The Legendary Kingdom of Prester John
The military situation in Palestine was more than delicate for Christians at the end of the first half of the 12th century. It was then that the incredible news reached them that a great king of Asia had come to their aid.
An unexpected savior for the Crusaders
When the existence of a great Christian kingdom was first mentioned in 1145, the Crusader-held Kingdom of Jerusalem faltered under the blows of Muslim armies. On Christmas Day 1144, the Fortress of Edessa fell to the enemy and the future looked bleak.
It was then that the news arrived that a powerful warlord crushed the Muslim army of the Sultan of Persia, near Samarkand, in a formidable battle, on September 8 and 9, 1141. It is claimed that the victor is a Christian sovereign, although schismatic, "Nestorian": he bears the name of Johannes Presbyter, later francized as Prester John.
But the saving army is slow to arrive. Rumors circulate among the Crusaders to justify this delay: they allow them to keep hope, while the situation of the Kingdom of Jerusalem worsens. After his victory over the sultan, it is said, Prester John wanted to come to the aid of the crusaders; but he could not cross the Tigris, he had to return to his enigmatic Kingdom of Asia ...
We know today that the victor over the Muslims in Sarmakand is the leader of a Turkish tribe in Asia, indeed perhaps Christianized, the Kara Khitai. His name was Gurkhan and he died in 1143 or 1144, that is, before we even speak of Prester John for the first time.
The mythical Kingdom of the "three Indies"
In 1165, Manuel I, the ruler of Byzantium, received a strange letter allegedly sent by the famous John and describing the wonders of his Kingdom of the "three Indies", a kind of Eastern Eldorado. This text, the origin of which is nevertheless highly suspect, maintained the myth in Europe until the Renaissance. The Germanic Emperor Frederick Barbarossa does not seem to believe in the authenticity of the document and does nothing to make contact with the distant Christian king. Pope Alexander III is also slow to react. However, in 1177, he had a response written to the "famous and magnificent King of the Indians, the Most Holy Priest", and entrusted it to his personal doctor, a certain Philippe. Unfortunately, no one hears of the emissary after his departure for the East, and when Sultan Saladin captured Jerusalem in 1187, no Christian army from Asia intervened to save the holy city. One could believe at the end of the myth.

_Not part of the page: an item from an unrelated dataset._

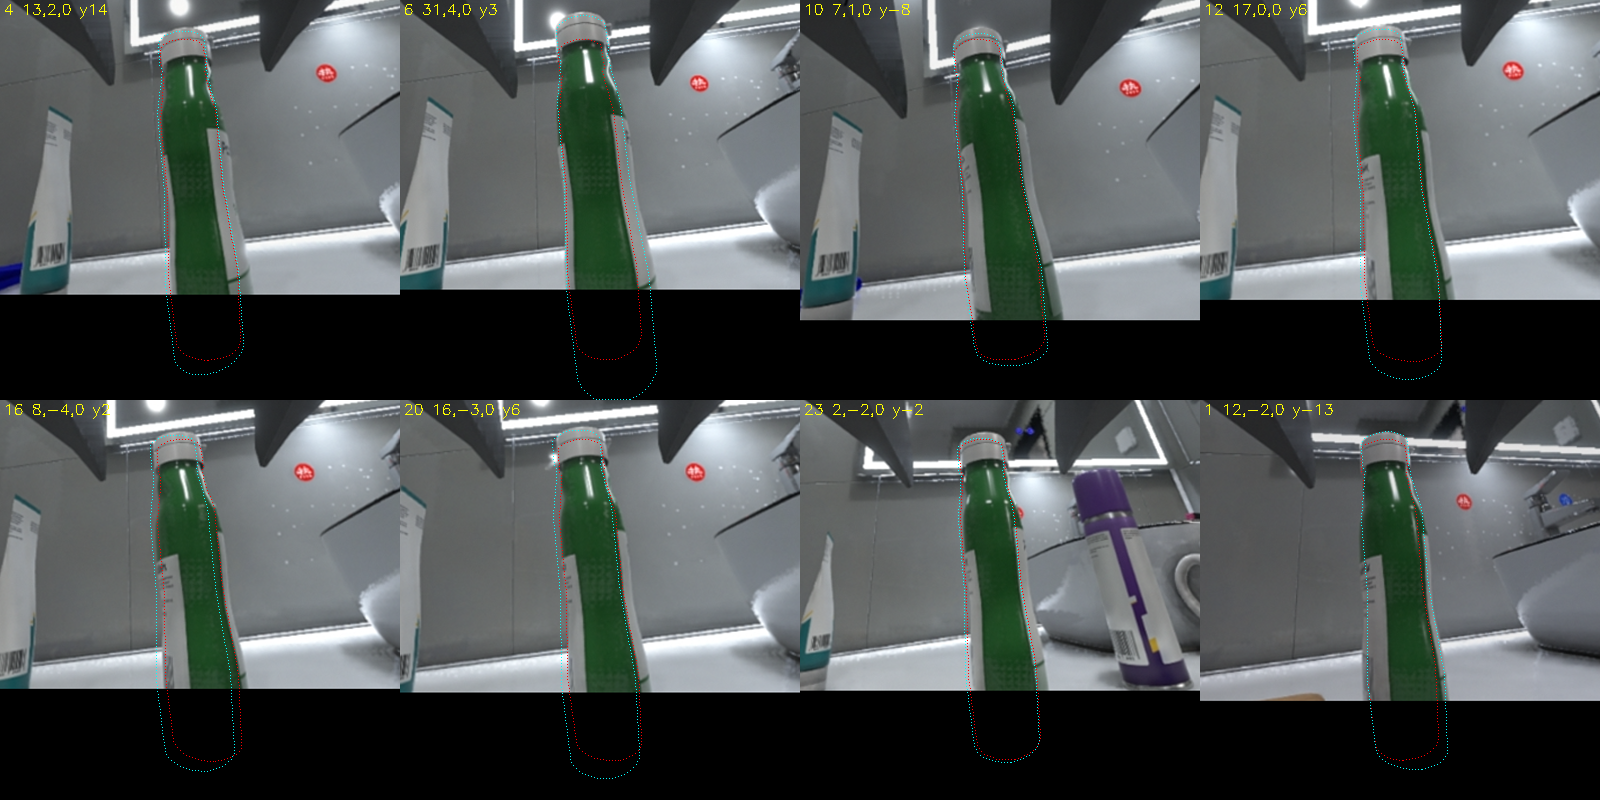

Genghis Khan confused with Prester John
But this is without counting the mystical fervor that Christians feel towards Prester John, fervor maintained by the desire to conquer the infidels and the image of an Asian kingdom overflowing with riches. So, when Christendom learned, in 1221, of the victory of a great army from the east over the Muslims, in Samarkand again, one believed to recognize the action of the legendary king. Terrible mistake, because the one we take once again for the Prester John, or one of his successors, crushes shortly after the Christian kingdom of Georgia, then devastates Eastern Europe until 1241. This man is no other than Genghis Khan, the leader of the Mongol invasion from the other end of Asia ...
A localization error?
Once peace was established with the Mongols, many European travelers, including the famous Marco Polo, unsuccessfully sought the Kingdom of Prester John in Central Asia. But more is needed to discourage them. From the beginning of the 14th century, it is believed that there may have been a mistake on the continent and that we must turn to Africa, where the Kingdom of Abyssinia (Ethiopia) is located, aptly nicknamed “African India”. The Prester John is then identified with the Negus of Ethiopia and the Christians form the plan to go and ask him for help to attack the Sultan of Egypt. The chosen route must bypass the Muslim Empire: the only possible route is therefore around Africa from the south. The circumnavigation of the African continent was carried out by the Portuguese, who indeed reached Ethiopia in 1493. Thus, the opening of this new sea route owes a lot to the legend of the Prester John. But the Portuguese soon realize that the negus is unable to provide them with the help they hoped for and it is they who, ultimately, must help him resist Muslim pressure in the north of his kingdom. During the Renaissance, a legend thus disappeared on which generations of Christians had founded many hopes.